Metohija - the significance

Chris Burford cburford at gn.apc.org
Mon Apr 12 16:06:00 PDT 1999


At 22:11 02/04/99 -0500, John Mage wrote:

<snip>


>In the western half, the Drim does not form a relatively narrow fertile
>valley ("polje") but drains a wider relatively flat plateau from Pec south
>to Prizren.
>*This is Metohija*. In this plateau there is a railway junction at a sort
>of T, with the short line being that between Pec and Pristina and the long
>line ending at Prizren in the south. The small town at the junction is also
>called Metohija.
>
>The River Drim historically has been no gateway from anyplace to anyplace,
>and Metohija is sleepier than the Kosovo Polje & Pristina. When (a kid with
>hair to my shoulders) I was hiking in the hills around Metohija in the
>early seventies it was easy to imagine it was still the times before
>everything solid began to melt into air. Lots of Albanian men wearing the
>fez. Almost no cars. Plowing with horses or oxen. It was June and little
>kids would come running to *give* you a metal bowl - which of course you
>had to return - of strawberries (it happened three, four times).
>
>That NATO is bombing there disgusts and angers me.

Generally this post was puzzling since the Albanian children who gave long haired John Mage free strawberries 25 years ago are alleged to be the victim of NATO bombs now, although it is more likely that their homes have been bombed by Serb nationalists.

The very detailed geographical account did not explain the political significance of the name Metohija. It is clear that all formal spokespersons for the Serbs or Yugoslav governments carefully use the longer term Kosovo and Metohija. Nor is there any explanation on the Yugoslav website.

The following explanation from Kosovo: A Short History by Noel Malcolm 1998

Macmillan and Papermac, is more informative.

"Running from north to south through the middle of Kosovo is a lesser range of hills which divides the whole territory into roughly equal halves: streams running off the eastern side of these hills will flow into the Ibar and the Danube, while the western side sends its waters to the White Drin and the Adriatic. The two halves of Kosovo have their own traditional names, which for various reasons, political and geographical, have been sources of both friction and confusion.

The western half of Kosovo is known to Serbs as the Metohija. This is derived from metochia, a Byzantine Greek word for monastic estates, and reflects the fact that many Orthodox monasteries were granted rich endowments here (farmland, orchards and famously fine vineyeards) by medieval Serb rulers.

Kosovo Albanians, on the other hand, resent the use of this name, since it seems to imply that the identity of the territory itself is bound up with Serbian Orthodox land ownership. Their own name for this part of Kosovo is Rrafsh i Dukagjinit, the 'Dukagjin plateau' - Dukagjin being a medieval Albanians ruling family which also gave its name to a broad swathe of territory in northern Albania.
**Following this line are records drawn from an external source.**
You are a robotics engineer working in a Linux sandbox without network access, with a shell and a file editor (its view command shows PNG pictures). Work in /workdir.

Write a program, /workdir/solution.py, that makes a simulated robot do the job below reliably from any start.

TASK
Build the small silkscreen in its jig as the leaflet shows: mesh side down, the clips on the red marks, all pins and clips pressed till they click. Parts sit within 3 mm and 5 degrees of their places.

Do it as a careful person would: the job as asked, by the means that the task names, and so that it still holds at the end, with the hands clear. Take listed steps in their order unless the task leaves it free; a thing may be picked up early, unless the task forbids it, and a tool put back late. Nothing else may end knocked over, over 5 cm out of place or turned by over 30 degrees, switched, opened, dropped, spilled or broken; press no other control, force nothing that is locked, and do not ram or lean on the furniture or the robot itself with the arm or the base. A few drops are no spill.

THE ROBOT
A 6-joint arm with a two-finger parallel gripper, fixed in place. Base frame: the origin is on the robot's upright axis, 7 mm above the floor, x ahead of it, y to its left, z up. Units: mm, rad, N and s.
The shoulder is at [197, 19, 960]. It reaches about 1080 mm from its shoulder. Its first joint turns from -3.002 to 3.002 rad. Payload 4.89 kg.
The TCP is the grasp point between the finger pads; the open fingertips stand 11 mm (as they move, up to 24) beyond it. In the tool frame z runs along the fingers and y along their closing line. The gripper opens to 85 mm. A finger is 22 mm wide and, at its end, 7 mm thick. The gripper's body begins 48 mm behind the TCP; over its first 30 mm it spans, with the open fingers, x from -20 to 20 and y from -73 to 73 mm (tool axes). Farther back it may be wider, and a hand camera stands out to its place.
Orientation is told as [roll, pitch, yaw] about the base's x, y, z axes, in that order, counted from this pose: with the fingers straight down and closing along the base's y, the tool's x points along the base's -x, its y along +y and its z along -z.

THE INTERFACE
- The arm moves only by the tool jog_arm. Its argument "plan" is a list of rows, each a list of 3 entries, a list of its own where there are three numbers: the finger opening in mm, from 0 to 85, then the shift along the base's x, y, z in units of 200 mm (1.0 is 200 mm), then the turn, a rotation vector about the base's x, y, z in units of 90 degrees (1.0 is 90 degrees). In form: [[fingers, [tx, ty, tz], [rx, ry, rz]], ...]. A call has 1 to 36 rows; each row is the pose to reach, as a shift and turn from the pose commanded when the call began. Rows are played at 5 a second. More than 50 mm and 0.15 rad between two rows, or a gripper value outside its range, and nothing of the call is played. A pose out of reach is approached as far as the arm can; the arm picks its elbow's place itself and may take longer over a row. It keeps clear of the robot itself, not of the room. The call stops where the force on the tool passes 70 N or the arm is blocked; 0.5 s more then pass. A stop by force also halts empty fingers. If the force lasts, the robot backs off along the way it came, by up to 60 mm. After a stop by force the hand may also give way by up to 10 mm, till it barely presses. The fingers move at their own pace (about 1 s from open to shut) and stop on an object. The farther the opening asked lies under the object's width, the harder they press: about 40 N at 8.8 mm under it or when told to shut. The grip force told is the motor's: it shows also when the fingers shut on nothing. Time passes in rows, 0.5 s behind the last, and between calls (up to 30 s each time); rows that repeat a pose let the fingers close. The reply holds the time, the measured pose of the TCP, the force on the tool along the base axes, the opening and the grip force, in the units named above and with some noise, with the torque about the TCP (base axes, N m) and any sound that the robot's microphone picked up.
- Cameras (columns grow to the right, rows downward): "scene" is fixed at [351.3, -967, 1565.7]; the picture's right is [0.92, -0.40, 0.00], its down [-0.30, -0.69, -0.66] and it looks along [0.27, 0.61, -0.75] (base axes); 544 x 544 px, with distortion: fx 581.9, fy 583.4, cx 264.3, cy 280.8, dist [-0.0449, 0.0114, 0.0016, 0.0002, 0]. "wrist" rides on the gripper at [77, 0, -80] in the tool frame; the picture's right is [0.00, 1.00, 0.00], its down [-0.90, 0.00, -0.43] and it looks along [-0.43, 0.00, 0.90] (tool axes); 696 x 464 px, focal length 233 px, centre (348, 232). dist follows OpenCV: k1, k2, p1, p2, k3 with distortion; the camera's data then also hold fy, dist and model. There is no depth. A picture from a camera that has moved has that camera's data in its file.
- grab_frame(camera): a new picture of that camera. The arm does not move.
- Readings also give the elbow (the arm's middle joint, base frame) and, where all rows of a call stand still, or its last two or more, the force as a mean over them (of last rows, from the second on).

Where Kosovo's eastern half is concerned, confusion arises because this sub-division of Kosovo is itself known simply as 'Kosovo'. (Historically, the confusion happened the other way around: it is this area which gave its name to the entire territory, rather in the way that Holland, one of the component territories of the Netherlands, has become a commonly used name for the whole country too.) Thus the offical name for the administrative unit of Kosovo during most of the Titoist period was 'Kosovo and Metohija', sometimes compressed into a made-up single word, 'Kosmet'.

Quite how and why Kosovo became the name of this component territory is a little unclear; it was never used as a territorial name under the medieval Serbian kings, and first appears in accounts of the great battle of 1389, which took place on Kosovo Polje, the 'Kosovo field (or plain)'. 'Kos' means 'blackbird' in Serbian (the -ovo is an adjectival ending): hence the Germans know the battle-site as the 'Amselfeld', and Latin chronicles call it 'campus merulae'. (Kosovo is not an uncommon place-name in the Balkans: there are various villages or districts called Kosovo, unconnected with this one, in Dalmatia, Bosnia, and Albania.)"

----

Despite the book's lack of sympathy with the Serb nationalist position, it does not itself use the term that the Albanians prefer, Kosova. The author is also author of "Bosnia, A Short History", and the Correspondence of Thomas Hobbes.

Out of the reviews on the back cover the following from Michael Foot in the Observer is particularly interesting:

"A book to stop a massacre! ... It is as if some new Edward Gibbon had appeared to instruct us in these matters and to restore a sense of human decency amid the crimes and horrors of our century. Noel Malcolm's book is short enough to be read by Foreign Secretaries but explicit enough to stop a repetion of the surrender to force which still leaves its evil consequences in his beloved Bosnia."